I’ve also been enjoying Tamar Adler’s An Everlasting Meal which was mentioned in Diem Tran’s excellent newsletter a few weeks back. It’s all about cooking with economy and grace, with so many ideas for making the most of ingredients. I am loving it! Perfect bedtime reading.

The Guardian: Seven tips for eating well on a solo budget and yet another stolen generation.

Women’s Agenda: Michelle Yeoh’s epic win and call to women and girls (don’t let anyone ever tell you you’re past your prime!)

The Weekend Australian: A profile of one of my favourite novelists, who has a memoir coming out, and it sounds fascinating.

Listening to

I have been really enjoying Sarah Cahill’s The Future is Female, a three-volume series which celebrates and highlights women composers from the 17th century to the present day. It’s all piano music too, which I love! Wonderful writing music.

My inner autumn playlist, which naturally then went into winter, and now spring! But because the weather is so autumnal, I’m leaning back on the autumn playlist. I may or may not have mentioned but Tom and I use TIDAL, which is to our minds the most ethical of the current music streaming services, in that it does pay the artists.

PICKING

What the garden gave me one Thursday afternoon…..

The garden has been surprisingly prolific! The fig tree has been full of ripe fruit. I have given two bags away to a neighbour and a friend, and still have managed to have one or two each day sliced on pancakes, into a smoothie or just enjoyed on its own. Yesterday I picked another bowl:

Which I then roasted with white wine, brown sugar, cinnamon and star anise. They turned out beautifully and are so delicious. They’re now being stored in the fridge for this week’s breakfasts. I’ll be eating them with coconut yoghurt and granola, or on top of porridge. Yum!
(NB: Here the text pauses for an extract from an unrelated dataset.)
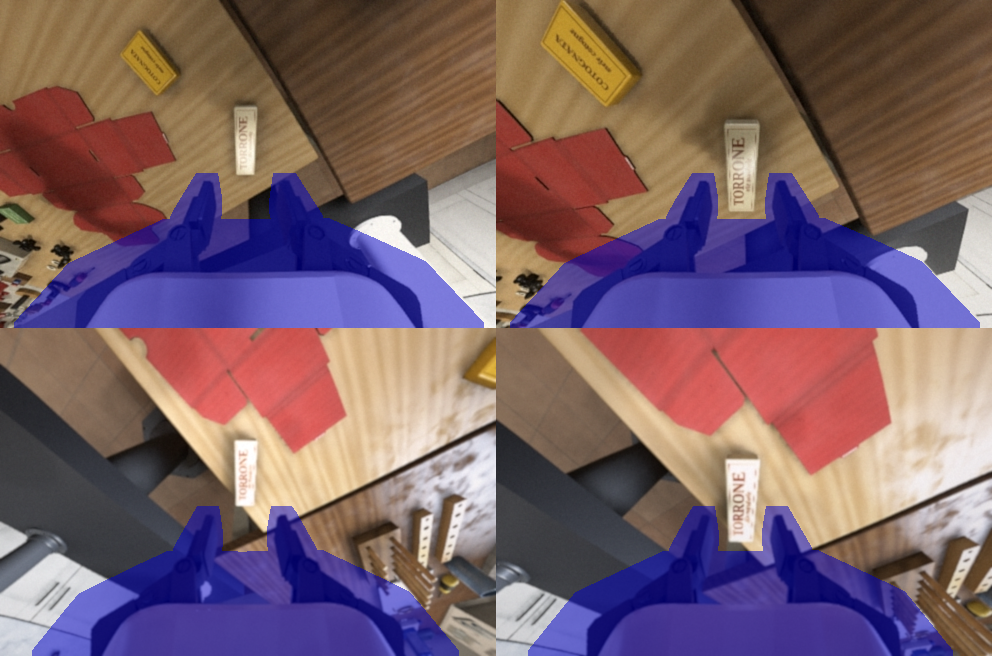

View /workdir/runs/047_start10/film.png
I was also happy to see some of my own tomatoes in the garden finally turning red!

Picked quite a few zucchini too, which I’ve used in my cooking throughout the week. There are at least three more budding on the plant in the garden.

And then I woke up this morning to find a bag of vegetables - kale, silverbeet, more zucchini and more tomatoes - from my parents on the doorstep. They must have come past at an hour they knew we’d still be in bed! Kale and silverbeet are going in a soup tonight and the tomatoes might get made into a kasundi….

Eating

The last few weeks’ cooking and eating has been centred around making the most of the seasonal produce! I roasted a big tray of vegetables, which we enjoyed with pan-fried gnocchi; sautéed zucchini into buttery softness which becomes a wonderful pasta sauce; made bruschetta which is my favourite way to enjoy a glut of fresh tomatoes, from my garden or someone else’s; turned leftover porridge into pancakes which I topped with tahini, maple syrup, coconut yoghurt and fresh figs from the tree; a tofu scramble which was divine; a butter bean curry from Natural Flava which was delicious but so hot (1 tablespoon of curry powder next time rather than two, I think!)
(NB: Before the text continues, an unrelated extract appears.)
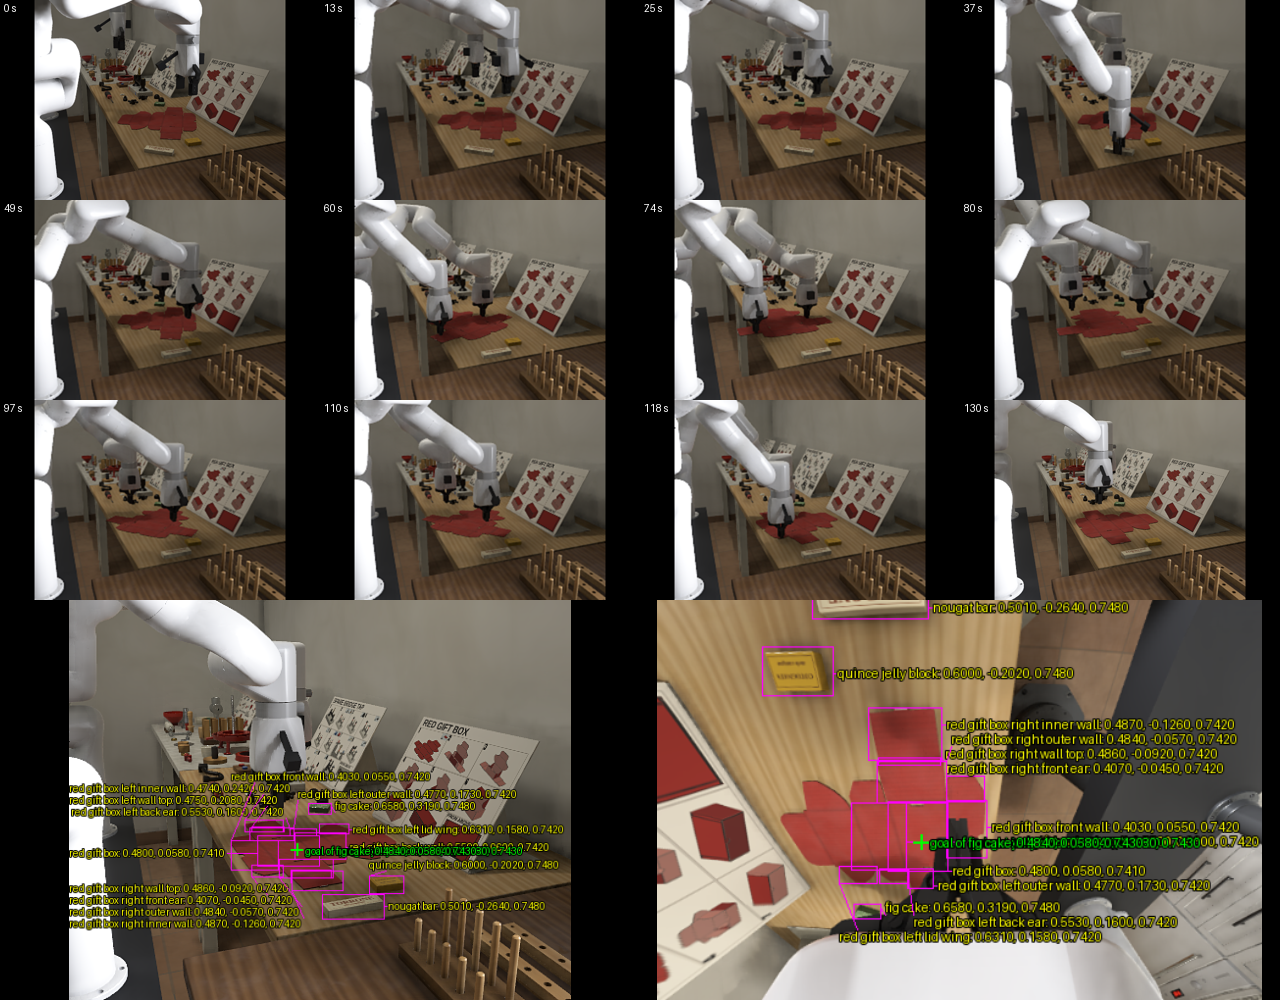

I also did some baking with my zucchini and fig glut this weekend - chocolate courgette/zucchini cake from The Vegan Baking Bible with a lovely chocolate ganache icing on top, the usual banana bread with grated zucchini added, and the aforementioned roasted figs with spices and a pinot gris we didn’t like enough to drink but seems to be OK to cook with. In the banana bread and the figs, I used my favourite spice which was sent as a surprise from a kind friend in Melbourne. It arrived on a day I really needed cheering up and while she could not possibly have known that, she also somehow did in the way that kindred spirits always do.

And, of course, there were a few nights were we were too exhausted to do anything other than cook frozen dumplings or heat up leftover pasta and fall into a TV stupor! No need for photos of that. But know that it happens!

Drinking

Chai. Proper chai. It’s all I want to drink in autumn.

Watching

We got Binge in anticipation of the new season of Succession so not only have we rewatched season 3 so we remember what’s happened (!) but we finally caught up on the 2022 season of Masterchef UK, which has been one of my favourite shows for years. It was superb! Really loved seeing John and Gregg again, how well they nurture talent, and how inclusive this series was - it made me very happy to see a Deaf woman in the heats (it would have made my grandmother very happy too). It made me a little homesick for the UK too - or maybe nostalgic is the better word. Seeing familiar brands of foodstuffs I used to buy (though they always blur out the logos?!), remembering dishes I used to cook and the kinds of wonderful and different ingredients you could get. Great fun!

Likewise, have used getting Binge as an excuse to catch up on Call the Midwife, which is as wonderful and comforting and heart-wrenching as ever. One of my favourites!

As for films, I adored Maggie’s Plan, which Tom surprised me with - wonderfully written and acted, and really thought provoking. I love films set in New York City with quirky characters who are writers and academics, so this film was me to a tee.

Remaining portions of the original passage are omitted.